Да, надо отдать наконец-то должное и рецензентам Кона — они в некотором роде правы, утверждая, что книги профессора выходят за рамки обычной "академической жизни". Эти книги, действительно, имеют мало общего с наукой. Кон не исследует историю, а кромсает ее, не обобщает материал, а подгоняет его к своей схеме, не иллюстрирует реальные процессы, а занимается пошленькой игрой в примеры и примерчики. История же, как таковая, Кона просто не интересует, точнее, она его просто не устраивает, ибо история идет вопреки его желаниям.

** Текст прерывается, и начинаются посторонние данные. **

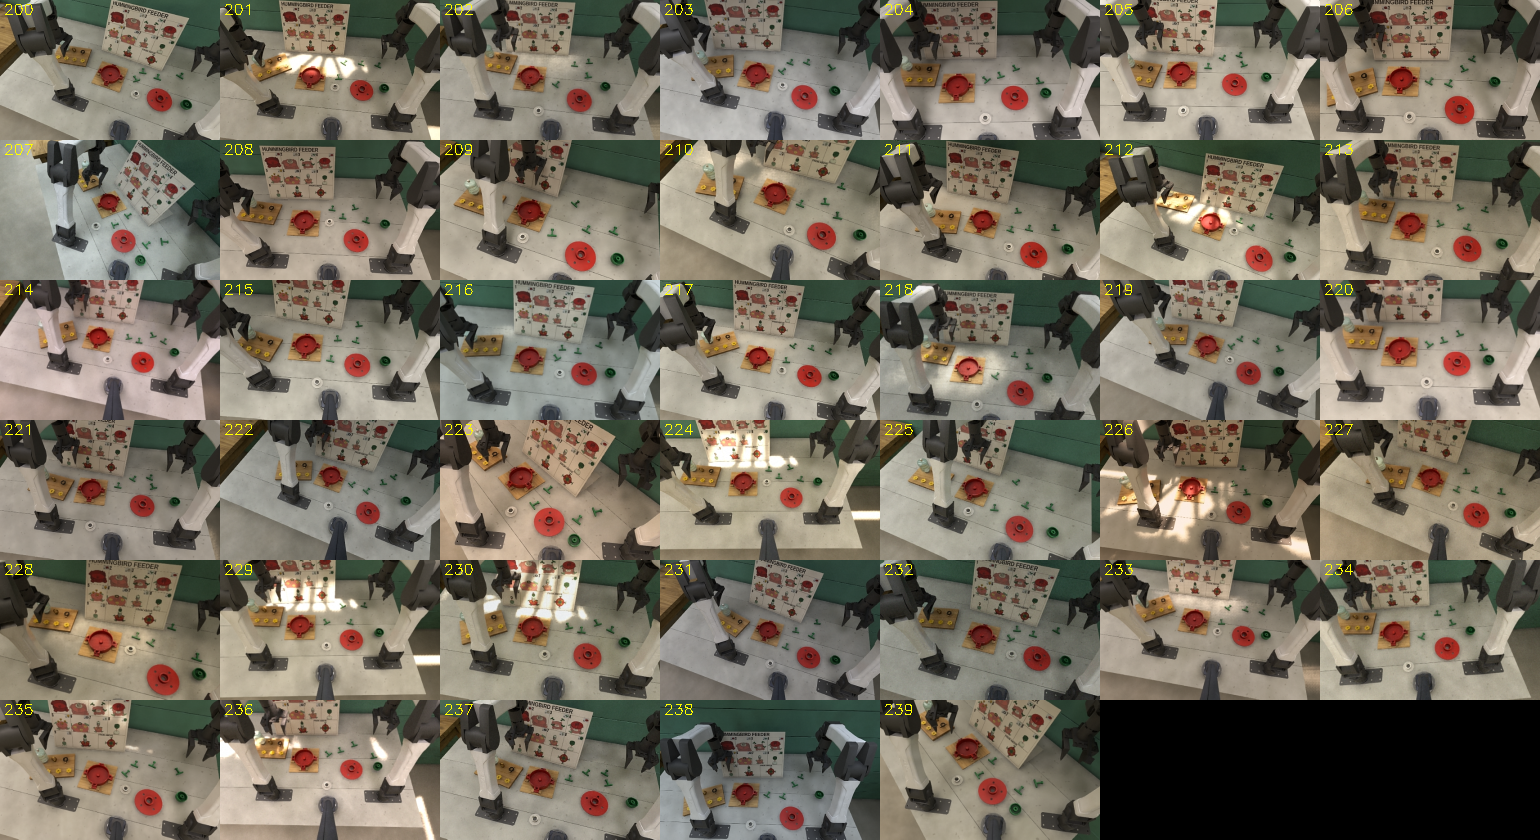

С трепетом вступая в творческую лабораторию "великого американского социолога", мы ожидали увидеть здесь точнейшую и совершенную аппаратуру, с помощью которой исследователь проникает в существо глубинных процессов, распутывает самые сложные переплетения исторических событий. Но, приглядевшись внимательнее, мы видим здесь всего-навсего одно простое орудие. Почитатели Кона назвали этот инструмент "ключом" (кеу) к современной истории России. Гораздо точнее именовать его отмычкой (master-кеу). Этим нехитрым приспособлением Ганс Кон действительно владеет, как мастер.
Читая исторические работы Кона, все время чувствуешь какую-то недосказанность, словно чего-то в них не хватает. В самом деле, если исчезает объективная закономерность в развитии общества, а ее место занимает "дух нации" (который никак нельзя уловить) и случайность (которую никак нельзя предвидеть), то не становится ли мистическим этот неуловимый национальный дух? Не обожествляется ли эта случайность? Для полноты исторической картины у Кона не хватает только одного — бога. Но стоит лишь специально просмотреть его работы под определенным углом зрения — есть ли в его концепции место для бога? — как легко убедиться в том, что такое место есть и что оно занято. Коновские "концепции" держатся не только на "духе наций", "случайности" и отточиях, но и на религии. Бог помогал Кону проникать в грядущие судьбы России в его первых работах, к богу Кон обращал свои взоры в годы второй мировой войны, богу Кон предоставляет последнее и решающее слово в объяснении истории и в послевоенных работах[142].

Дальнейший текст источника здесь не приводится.